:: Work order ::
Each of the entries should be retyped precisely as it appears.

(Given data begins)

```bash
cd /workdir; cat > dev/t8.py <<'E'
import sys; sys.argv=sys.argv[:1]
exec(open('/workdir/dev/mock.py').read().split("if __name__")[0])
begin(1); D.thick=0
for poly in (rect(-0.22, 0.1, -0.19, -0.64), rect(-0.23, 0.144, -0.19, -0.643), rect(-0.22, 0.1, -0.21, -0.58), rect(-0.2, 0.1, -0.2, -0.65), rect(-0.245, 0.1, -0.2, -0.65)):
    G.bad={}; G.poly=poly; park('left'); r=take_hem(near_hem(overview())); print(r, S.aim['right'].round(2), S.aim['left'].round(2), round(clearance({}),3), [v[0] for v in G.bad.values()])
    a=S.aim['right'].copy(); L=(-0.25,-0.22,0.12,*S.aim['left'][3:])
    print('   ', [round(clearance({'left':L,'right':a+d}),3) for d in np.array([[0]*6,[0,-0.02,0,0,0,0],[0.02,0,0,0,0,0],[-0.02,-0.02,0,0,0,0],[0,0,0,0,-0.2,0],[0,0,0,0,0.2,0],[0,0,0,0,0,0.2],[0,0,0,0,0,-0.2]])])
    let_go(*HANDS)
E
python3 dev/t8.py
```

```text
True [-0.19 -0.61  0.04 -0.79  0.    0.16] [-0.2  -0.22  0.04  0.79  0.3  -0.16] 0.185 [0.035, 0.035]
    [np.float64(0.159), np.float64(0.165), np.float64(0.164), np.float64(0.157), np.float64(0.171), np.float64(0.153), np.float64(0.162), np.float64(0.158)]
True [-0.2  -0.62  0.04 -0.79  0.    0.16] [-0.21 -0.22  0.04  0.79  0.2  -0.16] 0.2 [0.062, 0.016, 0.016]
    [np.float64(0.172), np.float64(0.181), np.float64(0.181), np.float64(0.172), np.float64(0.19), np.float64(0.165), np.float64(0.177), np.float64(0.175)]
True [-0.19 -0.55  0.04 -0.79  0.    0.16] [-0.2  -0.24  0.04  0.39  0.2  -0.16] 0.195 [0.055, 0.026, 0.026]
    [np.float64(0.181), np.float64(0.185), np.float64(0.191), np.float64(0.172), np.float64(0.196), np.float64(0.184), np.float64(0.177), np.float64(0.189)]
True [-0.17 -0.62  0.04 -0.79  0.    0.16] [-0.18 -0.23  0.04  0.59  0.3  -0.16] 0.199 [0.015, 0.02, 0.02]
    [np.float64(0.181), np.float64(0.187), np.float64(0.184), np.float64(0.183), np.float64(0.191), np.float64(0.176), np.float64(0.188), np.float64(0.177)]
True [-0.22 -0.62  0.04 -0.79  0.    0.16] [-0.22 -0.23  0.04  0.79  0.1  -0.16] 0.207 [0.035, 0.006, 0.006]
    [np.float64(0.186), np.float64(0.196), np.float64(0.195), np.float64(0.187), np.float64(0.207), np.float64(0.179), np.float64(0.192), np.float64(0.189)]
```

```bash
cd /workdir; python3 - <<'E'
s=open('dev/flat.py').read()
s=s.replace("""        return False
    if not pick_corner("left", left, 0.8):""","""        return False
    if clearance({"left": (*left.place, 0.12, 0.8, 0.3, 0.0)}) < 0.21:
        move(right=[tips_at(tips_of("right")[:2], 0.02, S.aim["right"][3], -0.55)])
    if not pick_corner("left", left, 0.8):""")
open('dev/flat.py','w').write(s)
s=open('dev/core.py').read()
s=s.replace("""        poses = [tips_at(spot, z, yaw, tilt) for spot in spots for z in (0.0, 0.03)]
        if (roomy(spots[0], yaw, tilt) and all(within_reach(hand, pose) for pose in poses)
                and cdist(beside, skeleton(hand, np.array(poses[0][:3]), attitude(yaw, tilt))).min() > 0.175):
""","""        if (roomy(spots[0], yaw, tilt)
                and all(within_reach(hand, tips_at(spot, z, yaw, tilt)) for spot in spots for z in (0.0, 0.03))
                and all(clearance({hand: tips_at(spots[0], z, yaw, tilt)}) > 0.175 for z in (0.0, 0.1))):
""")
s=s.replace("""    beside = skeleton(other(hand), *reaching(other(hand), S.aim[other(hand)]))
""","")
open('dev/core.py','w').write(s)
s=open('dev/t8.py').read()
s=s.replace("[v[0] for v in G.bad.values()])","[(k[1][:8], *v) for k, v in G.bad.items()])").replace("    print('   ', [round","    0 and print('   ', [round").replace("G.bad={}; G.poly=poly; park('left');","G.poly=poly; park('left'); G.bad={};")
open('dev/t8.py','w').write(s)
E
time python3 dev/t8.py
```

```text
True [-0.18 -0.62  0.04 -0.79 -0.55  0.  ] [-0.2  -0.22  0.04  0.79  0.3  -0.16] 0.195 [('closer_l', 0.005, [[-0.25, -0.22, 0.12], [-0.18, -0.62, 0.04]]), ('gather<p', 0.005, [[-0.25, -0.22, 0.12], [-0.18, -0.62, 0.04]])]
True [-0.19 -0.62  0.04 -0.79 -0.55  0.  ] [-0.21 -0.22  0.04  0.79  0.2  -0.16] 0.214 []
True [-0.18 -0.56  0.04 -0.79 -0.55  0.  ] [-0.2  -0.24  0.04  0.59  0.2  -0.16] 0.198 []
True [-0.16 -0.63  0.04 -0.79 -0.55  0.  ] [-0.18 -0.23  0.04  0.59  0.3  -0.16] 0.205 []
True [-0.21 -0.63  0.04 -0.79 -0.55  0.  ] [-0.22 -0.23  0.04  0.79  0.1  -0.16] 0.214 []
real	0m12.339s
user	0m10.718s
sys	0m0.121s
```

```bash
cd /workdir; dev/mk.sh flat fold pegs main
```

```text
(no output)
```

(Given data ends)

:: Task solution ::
```bash
cd /workdir; cat > dev/t8.py <<'E'
import sys; sys.argv=sys.argv[:1]
exec(open('/workdir/dev/mock.py').read().split("if __name__")[0])
begin(1); D.thick=0
for poly in (rect(-0.22, 0.1, -0.19, -0.64), rect(-0.23, 0.144, -0.19, -0.643), rect(-0.22, 0.1, -0.21, -0.58), rect(-0.2, 0.1, -0.2, -0.65), rect(-0.245, 0.1, -0.2, -0.65)):
    G.bad={}; G.poly=poly; park('left'); r=take_hem(near_hem(overview())); print(r, S.aim['right'].round(2), S.aim['left'].round(2), round(clearance({}),3), [v[0] for v in G.bad.values()])
    a=S.aim['right'].copy(); L=(-0.25,-0.22,0.12,*S.aim['left'][3:])
    print('   ', [round(clearance({'left':L,'right':a+d}),3) for d in np.array([[0]*6,[0,-0.02,0,0,0,0],[0.02,0,0,0,0,0],[-0.02,-0.02,0,0,0,0],[0,0,0,0,-0.2,0],[0,0,0,0,0.2,0],[0,0,0,0,0,0.2],[0,0,0,0,0,-0.2]])])
    let_go(*HANDS)
E
python3 dev/t8.py
```

```text
True [-0.19 -0.61  0.04 -0.79  0.    0.16] [-0.2  -0.22  0.04  0.79  0.3  -0.16] 0.185 [0.035, 0.035]
    [np.float64(0.159), np.float64(0.165), np.float64(0.164), np.float64(0.157), np.float64(0.171), np.float64(0.153), np.float64(0.162), np.float64(0.158)]
True [-0.2  -0.62  0.04 -0.79  0.    0.16] [-0.21 -0.22  0.04  0.79  0.2  -0.16] 0.2 [0.062, 0.016, 0.016]
    [np.float64(0.172), np.float64(0.181), np.float64(0.181), np.float64(0.172), np.float64(0.19), np.float64(0.165), np.float64(0.177), np.float64(0.175)]
True [-0.19 -0.55  0.04 -0.79  0.    0.16] [-0.2  -0.24  0.04  0.39  0.2  -0.16] 0.195 [0.055, 0.026, 0.026]
    [np.float64(0.181), np.float64(0.185), np.float64(0.191), np.float64(0.172), np.float64(0.196), np.float64(0.184), np.float64(0.177), np.float64(0.189)]
True [-0.17 -0.62  0.04 -0.79  0.    0.16] [-0.18 -0.23  0.04  0.59  0.3  -0.16] 0.199 [0.015, 0.02, 0.02]
    [np.float64(0.181), np.float64(0.187), np.float64(0.184), np.float64(0.183), np.float64(0.191), np.float64(0.176), np.float64(0.188), np.float64(0.177)]
True [-0.22 -0.62  0.04 -0.79  0.    0.16] [-0.22 -0.23  0.04  0.79  0.1  -0.16] 0.207 [0.035, 0.006, 0.006]
    [np.float64(0.186), np.float64(0.196), np.float64(0.195), np.float64(0.187), np.float64(0.207), np.float64(0.179), np.float64(0.192), np.float64(0.189)]
```

```bash
cd /workdir; python3 - <<'E'
s=open('dev/flat.py').read()
s=s.replace("""        return False
    if not pick_corner("left", left, 0.8):""","""        return False
    if clearance({"left": (*left.place, 0.12, 0.8, 0.3, 0.0)}) < 0.21:
        move(right=[tips_at(tips_of("right")[:2], 0.02, S.aim["right"][3], -0.55)])
    if not pick_corner("left", left, 0.8):""")
open('dev/flat.py','w').write(s)
s=open('dev/core.py').read()
s=s.replace("""        poses = [tips_at(spot, z, yaw, tilt) for spot in spots for z in (0.0, 0.03)]
        if (roomy(spots[0], yaw, tilt) and all(within_reach(hand, pose) for pose in poses)
                and cdist(beside, skeleton(hand, np.array(poses[0][:3]), attitude(yaw, tilt))).min() > 0.175):
""","""        if (roomy(spots[0], yaw, tilt)
                and all(within_reach(hand, tips_at(spot, z, yaw, tilt)) for spot in spots for z in (0.0, 0.03))
                and all(clearance({hand: tips_at(spots[0], z, yaw, tilt)}) > 0.175 for z in (0.0, 0.1))):
""")
s=s.replace("""    beside = skeleton(other(hand), *reaching(other(hand), S.aim[other(hand)]))
""","")
open('dev/core.py','w').write(s)
s=open('dev/t8.py').read()
s=s.replace("[v[0] for v in G.bad.values()])","[(k[1][:8], *v) for k, v in G.bad.items()])").replace("    print('   ', [round","    0 and print('   ', [round").replace("G.bad={}; G.poly=poly; park('left');","G.poly=poly; park('left'); G.bad={};")
open('dev/t8.py','w').write(s)
E
time python3 dev/t8.py
```

```text
True [-0.18 -0.62  0.04 -0.79 -0.55  0.  ] [-0.2  -0.22  0.04  0.79  0.3  -0.16] 0.195 [('closer_l', 0.005, [[-0.25, -0.22, 0.12], [-0.18, -0.62, 0.04]]), ('gather<p', 0.005, [[-0.25, -0.22, 0.12], [-0.18, -0.62, 0.04]])]
True [-0.19 -0.62  0.04 -0.79 -0.55  0.  ] [-0.21 -0.22  0.04  0.79  0.2  -0.16] 0.214 []
True [-0.18 -0.56  0.04 -0.79 -0.55  0.  ] [-0.2  -0.24  0.04  0.59  0.2  -0.16] 0.198 []
True [-0.16 -0.63  0.04 -0.79 -0.55  0.  ] [-0.18 -0.23  0.04  0.59  0.3  -0.16] 0.205 []
True [-0.21 -0.63  0.04 -0.79 -0.55  0.  ] [-0.22 -0.23  0.04  0.79  0.1  -0.16] 0.214 []
real	0m12.339s
user	0m10.718s
sys	0m0.121s
```

```bash
cd /workdir; dev/mk.sh flat fold pegs main
```

```text
(no output)
```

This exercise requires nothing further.